Peter scrubbed a hand through his hair, shaking his head, a loose laugh escaping.
“You don’t believe me,” his bitter words clanked between them.
“Tell me. I want to believe you. I want to believe in you.”
Silence.
Peter rocked back on his heels, eyes staring sightlessly into the reflecting pond at the center of the garden. Jane walked to his side, slipping a hand into his.
He swallowed, the noise loud in the quiet night. “What does Hadley accuse me of?”
Jane nearly sighed. This had always been Peter’s tactic when he was in trouble.
What do you think I’ve done wrong?
The question gave him time to sort through an appropriate excuse while the accuser outlined his supposed crimes.
Oh, Peter. How could you?
Who knew that one’s heart could literally break in two?
She stepped back, releasing his hand and turning toward him.
Jane was no coward. She would face this head-on, as she did everything in life.
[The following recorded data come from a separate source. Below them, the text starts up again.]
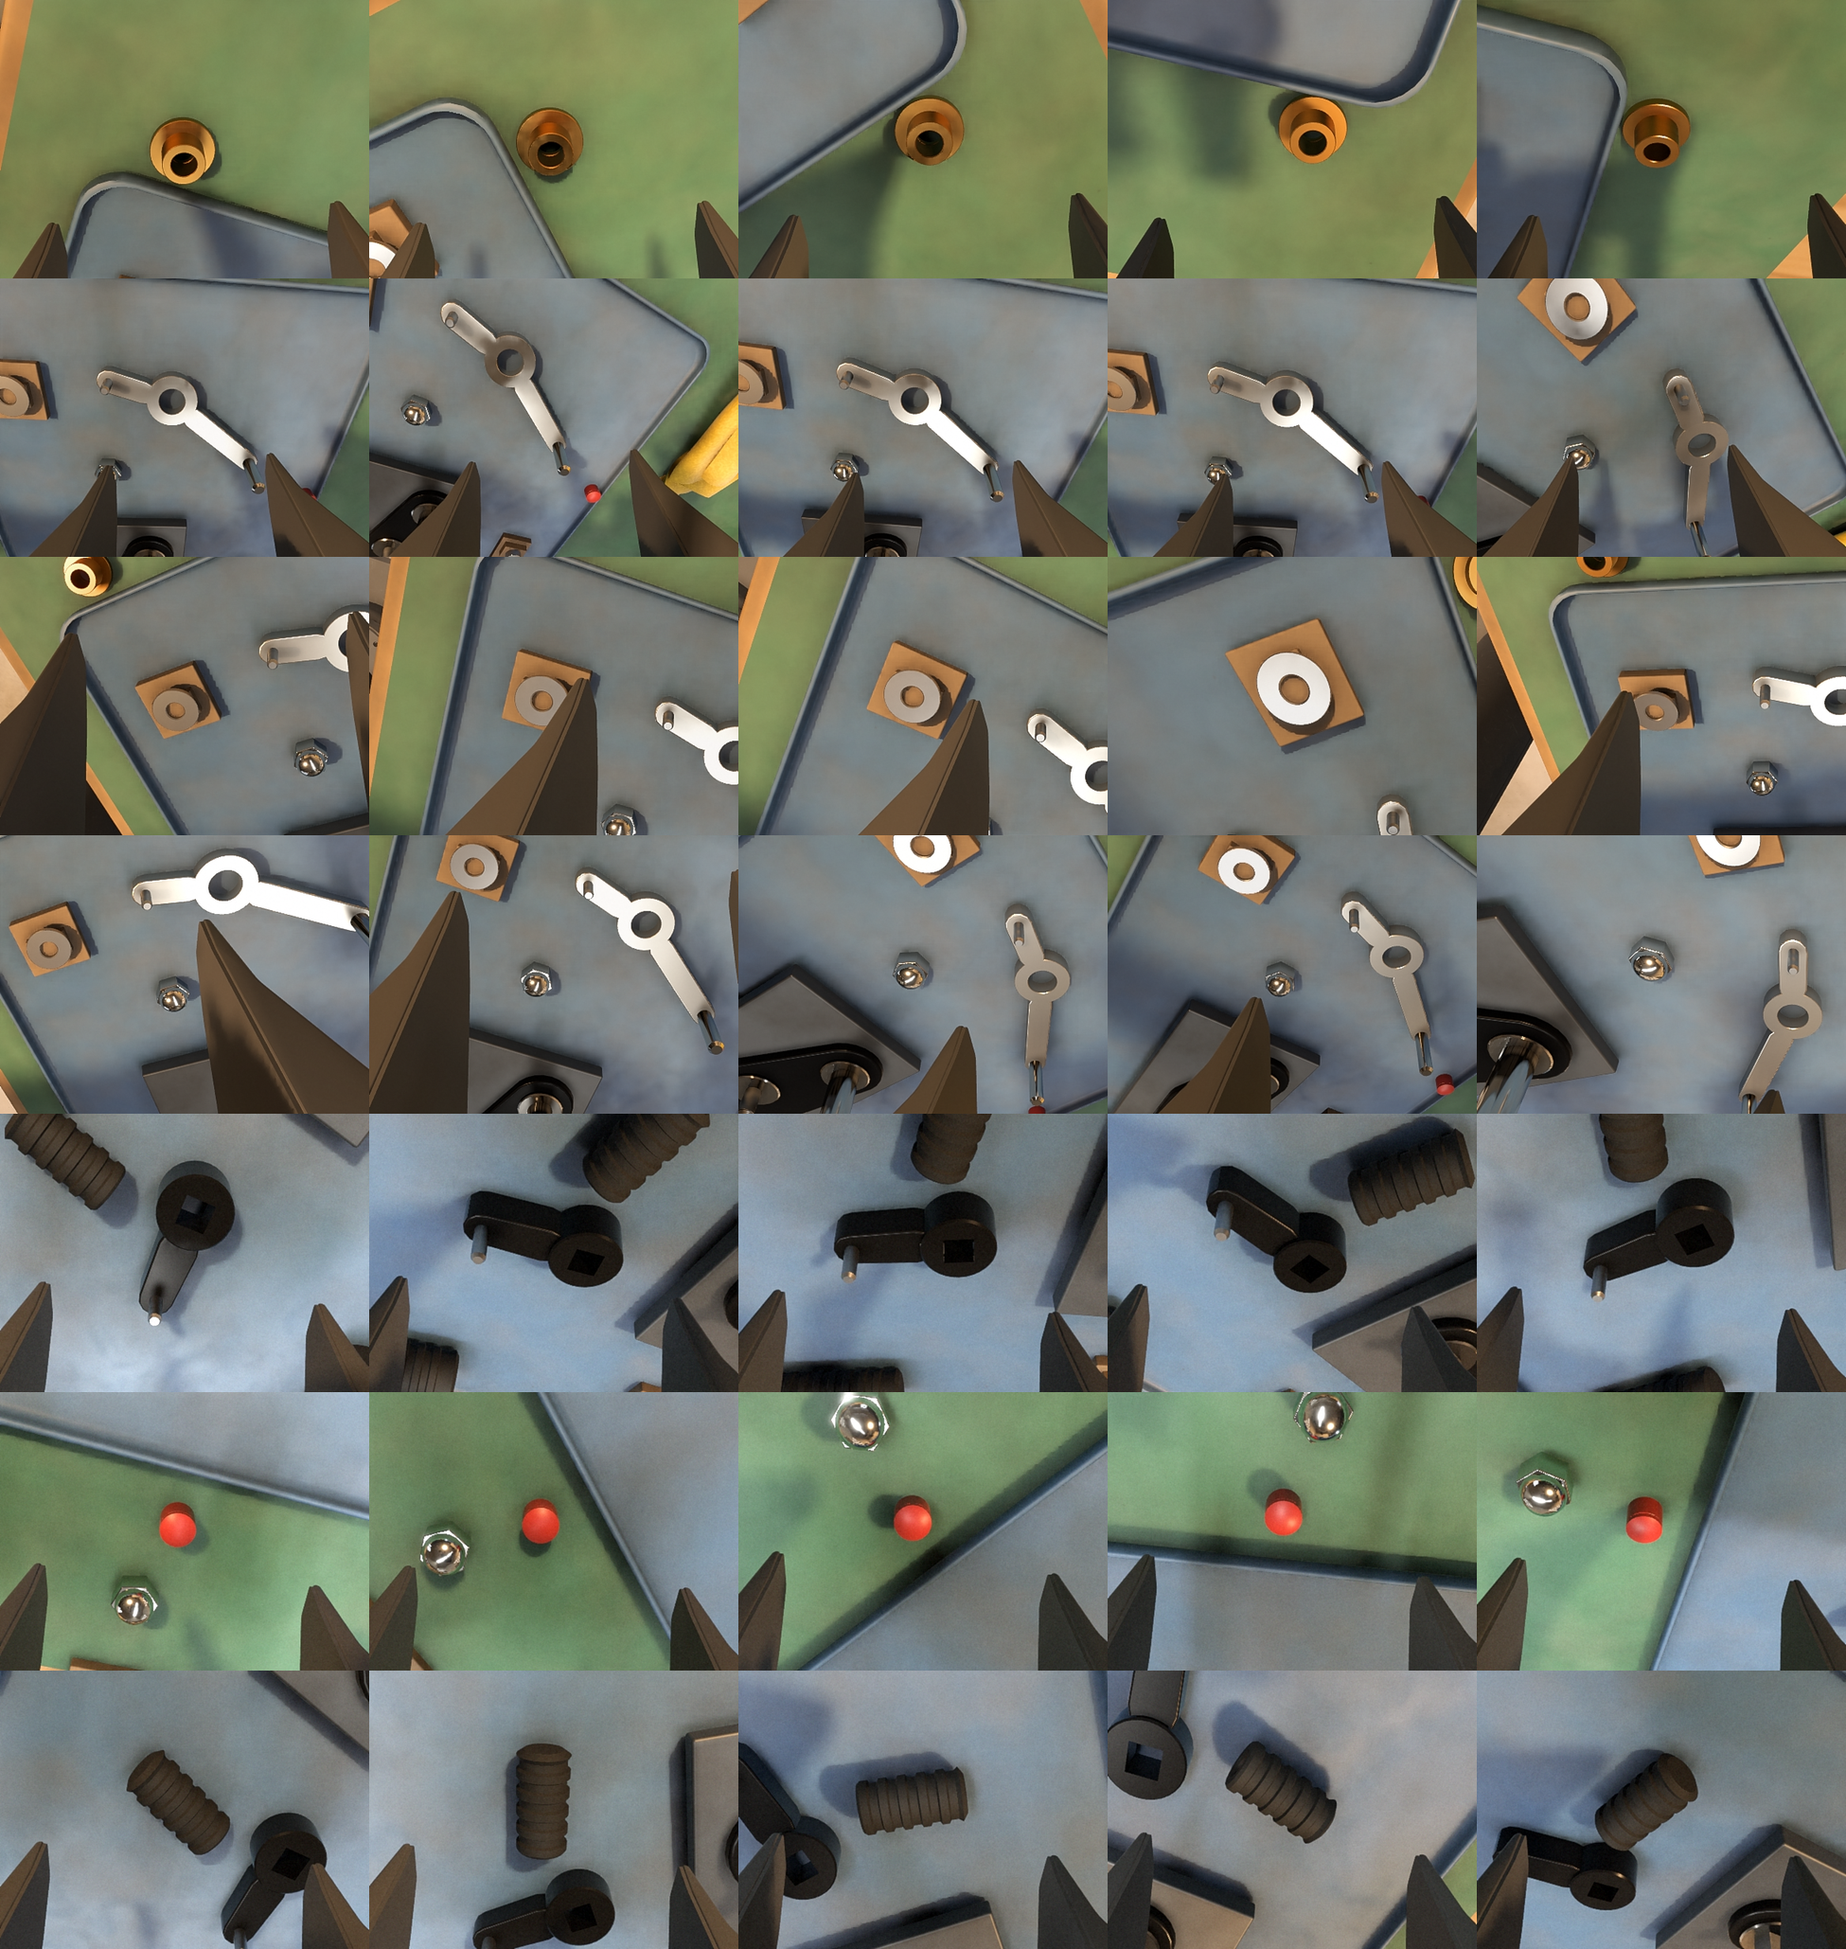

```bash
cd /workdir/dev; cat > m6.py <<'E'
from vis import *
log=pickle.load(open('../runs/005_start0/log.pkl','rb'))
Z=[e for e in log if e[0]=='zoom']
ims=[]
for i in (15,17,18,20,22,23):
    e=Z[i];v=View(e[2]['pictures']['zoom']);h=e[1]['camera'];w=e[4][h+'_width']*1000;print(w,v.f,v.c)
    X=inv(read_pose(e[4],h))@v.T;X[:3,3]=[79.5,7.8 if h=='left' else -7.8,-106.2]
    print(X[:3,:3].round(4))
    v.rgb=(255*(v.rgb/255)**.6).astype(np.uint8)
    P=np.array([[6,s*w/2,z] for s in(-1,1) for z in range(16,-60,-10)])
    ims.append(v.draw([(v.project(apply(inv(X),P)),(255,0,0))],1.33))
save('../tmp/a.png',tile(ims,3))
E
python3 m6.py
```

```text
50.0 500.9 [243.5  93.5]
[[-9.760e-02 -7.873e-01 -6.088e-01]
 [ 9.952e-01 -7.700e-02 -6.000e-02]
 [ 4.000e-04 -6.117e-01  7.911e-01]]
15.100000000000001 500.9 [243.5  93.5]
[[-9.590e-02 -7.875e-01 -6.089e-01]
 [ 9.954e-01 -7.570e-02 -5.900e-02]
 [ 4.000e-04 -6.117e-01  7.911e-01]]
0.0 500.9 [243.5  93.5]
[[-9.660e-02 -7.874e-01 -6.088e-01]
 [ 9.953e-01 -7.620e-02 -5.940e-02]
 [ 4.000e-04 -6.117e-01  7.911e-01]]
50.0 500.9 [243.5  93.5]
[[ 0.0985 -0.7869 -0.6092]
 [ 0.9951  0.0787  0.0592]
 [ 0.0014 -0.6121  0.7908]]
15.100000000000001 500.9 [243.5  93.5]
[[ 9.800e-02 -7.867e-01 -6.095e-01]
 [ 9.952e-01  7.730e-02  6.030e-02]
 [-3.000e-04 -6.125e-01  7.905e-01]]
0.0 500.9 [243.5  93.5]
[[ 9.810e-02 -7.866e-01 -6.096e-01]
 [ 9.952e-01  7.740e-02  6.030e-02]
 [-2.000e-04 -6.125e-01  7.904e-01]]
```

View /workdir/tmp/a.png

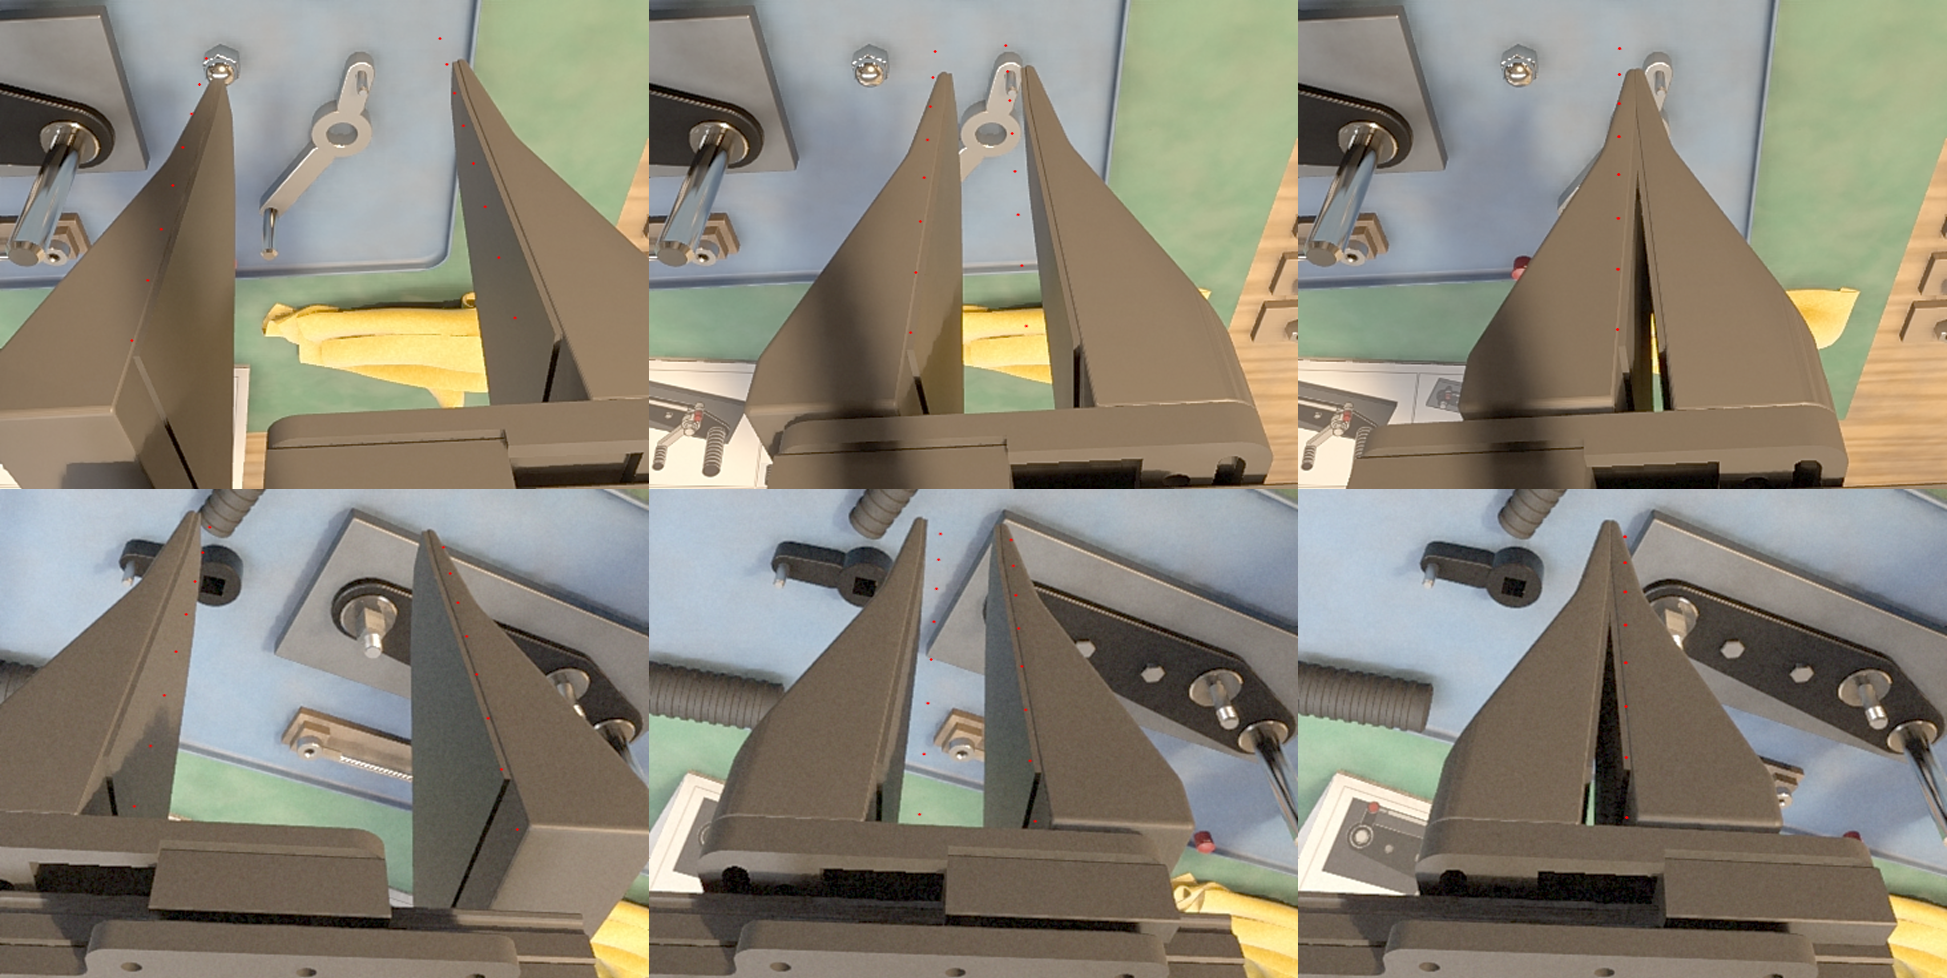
And so she told him. “Hadley had a business partner, Thomas Madsen, who betrayed him.” She outlined everything she knew—the promise of cargo on their voyage, the enslaved villagers, Andrew beaten and left for dead, the horror of scores of lives lost in the sunken ship, particularly Jamie Fyffe.
Peter’s expression grew stonier and stonier the longer she spoke, until Jane had no doubt left.
Peter was guilty.
Suddenly, all of Peter’s actions over the past months came into sharp focus. No wonder he had been so angry. No wonder he abused and resisted Andrew so thoroughly at the beginning. What Jane had thought of as resentment had likely been the product of a guilty conscience.
“Why Peter?” she whispered, licking a tear off her lip. “Why did you do it?”
He shrugged. “Are you really interested in hearing a defense?”
“Yes!”
He shook his head and kicked at the ground. The motion at once so familiar and so heartbreakingly sad Jane was not sure she could bear it.
“My father wasn’t particularly demonstrative, as you well know. He generally avoided us both.”
“That he did.” Jane nodded. This topic was a well-worn path between Peter and herself. “But what does the old earl’s lack of affection have to do with Andrew?”